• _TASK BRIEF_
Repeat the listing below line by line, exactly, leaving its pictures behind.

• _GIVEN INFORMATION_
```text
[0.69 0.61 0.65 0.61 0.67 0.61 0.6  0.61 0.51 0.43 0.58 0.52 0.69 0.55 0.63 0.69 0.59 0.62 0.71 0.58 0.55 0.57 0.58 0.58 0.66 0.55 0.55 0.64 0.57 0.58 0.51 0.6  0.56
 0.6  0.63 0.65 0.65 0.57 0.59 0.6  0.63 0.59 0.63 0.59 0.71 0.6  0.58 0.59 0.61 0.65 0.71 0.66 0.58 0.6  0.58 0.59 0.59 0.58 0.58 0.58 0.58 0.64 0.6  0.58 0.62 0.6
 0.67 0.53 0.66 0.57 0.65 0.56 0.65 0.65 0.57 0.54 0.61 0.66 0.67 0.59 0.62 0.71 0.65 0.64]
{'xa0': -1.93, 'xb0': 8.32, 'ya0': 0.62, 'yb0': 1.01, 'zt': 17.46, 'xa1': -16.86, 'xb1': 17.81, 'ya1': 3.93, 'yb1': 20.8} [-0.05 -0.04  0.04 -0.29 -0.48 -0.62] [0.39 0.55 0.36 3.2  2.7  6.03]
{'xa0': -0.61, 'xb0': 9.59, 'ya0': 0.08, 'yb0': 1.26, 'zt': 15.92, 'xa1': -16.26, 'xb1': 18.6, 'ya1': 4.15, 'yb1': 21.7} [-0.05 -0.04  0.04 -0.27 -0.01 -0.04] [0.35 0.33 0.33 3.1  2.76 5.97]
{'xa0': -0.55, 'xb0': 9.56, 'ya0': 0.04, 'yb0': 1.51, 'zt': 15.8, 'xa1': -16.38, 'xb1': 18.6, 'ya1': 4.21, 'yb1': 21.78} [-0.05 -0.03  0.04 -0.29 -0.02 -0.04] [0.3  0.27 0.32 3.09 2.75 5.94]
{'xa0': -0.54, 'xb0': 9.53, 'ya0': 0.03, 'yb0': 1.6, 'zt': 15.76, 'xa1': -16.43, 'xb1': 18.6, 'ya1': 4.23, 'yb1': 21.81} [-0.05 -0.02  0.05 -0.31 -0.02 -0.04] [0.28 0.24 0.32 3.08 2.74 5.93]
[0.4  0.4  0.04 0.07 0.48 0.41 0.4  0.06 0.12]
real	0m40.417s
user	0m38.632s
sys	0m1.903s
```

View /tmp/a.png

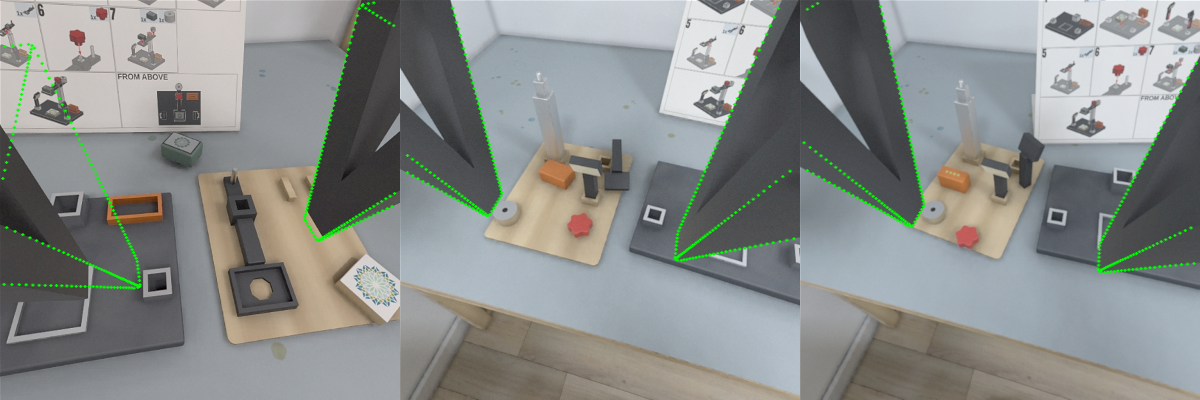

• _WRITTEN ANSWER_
```text
[0.69 0.61 0.65 0.61 0.67 0.61 0.6  0.61 0.51 0.43 0.58 0.52 0.69 0.55 0.63 0.69 0.59 0.62 0.71 0.58 0.55 0.57 0.58 0.58 0.66 0.55 0.55 0.64 0.57 0.58 0.51 0.6  0.56
 0.6  0.63 0.65 0.65 0.57 0.59 0.6  0.63 0.59 0.63 0.59 0.71 0.6  0.58 0.59 0.61 0.65 0.71 0.66 0.58 0.6  0.58 0.59 0.59 0.58 0.58 0.58 0.58 0.64 0.6  0.58 0.62 0.6
 0.67 0.53 0.66 0.57 0.65 0.56 0.65 0.65 0.57 0.54 0.61 0.66 0.67 0.59 0.62 0.71 0.65 0.64]
{'xa0': -1.93, 'xb0': 8.32, 'ya0': 0.62, 'yb0': 1.01, 'zt': 17.46, 'xa1': -16.86, 'xb1': 17.81, 'ya1': 3.93, 'yb1': 20.8} [-0.05 -0.04  0.04 -0.29 -0.48 -0.62] [0.39 0.55 0.36 3.2  2.7  6.03]
{'xa0': -0.61, 'xb0': 9.59, 'ya0': 0.08, 'yb0': 1.26, 'zt': 15.92, 'xa1': -16.26, 'xb1': 18.6, 'ya1': 4.15, 'yb1': 21.7} [-0.05 -0.04  0.04 -0.27 -0.01 -0.04] [0.35 0.33 0.33 3.1  2.76 5.97]
{'xa0': -0.55, 'xb0': 9.56, 'ya0': 0.04, 'yb0': 1.51, 'zt': 15.8, 'xa1': -16.38, 'xb1': 18.6, 'ya1': 4.21, 'yb1': 21.78} [-0.05 -0.03  0.04 -0.29 -0.02 -0.04] [0.3  0.27 0.32 3.09 2.75 5.94]
{'xa0': -0.54, 'xb0': 9.53, 'ya0': 0.03, 'yb0': 1.6, 'zt': 15.76, 'xa1': -16.43, 'xb1': 18.6, 'ya1': 4.23, 'yb1': 21.81} [-0.05 -0.02  0.05 -0.31 -0.02 -0.04] [0.28 0.24 0.32 3.08 2.74 5.93]
[0.4  0.4  0.04 0.07 0.48 0.41 0.4  0.06 0.12]
real	0m40.417s
user	0m38.632s
sys	0m1.903s
```

View /tmp/a.png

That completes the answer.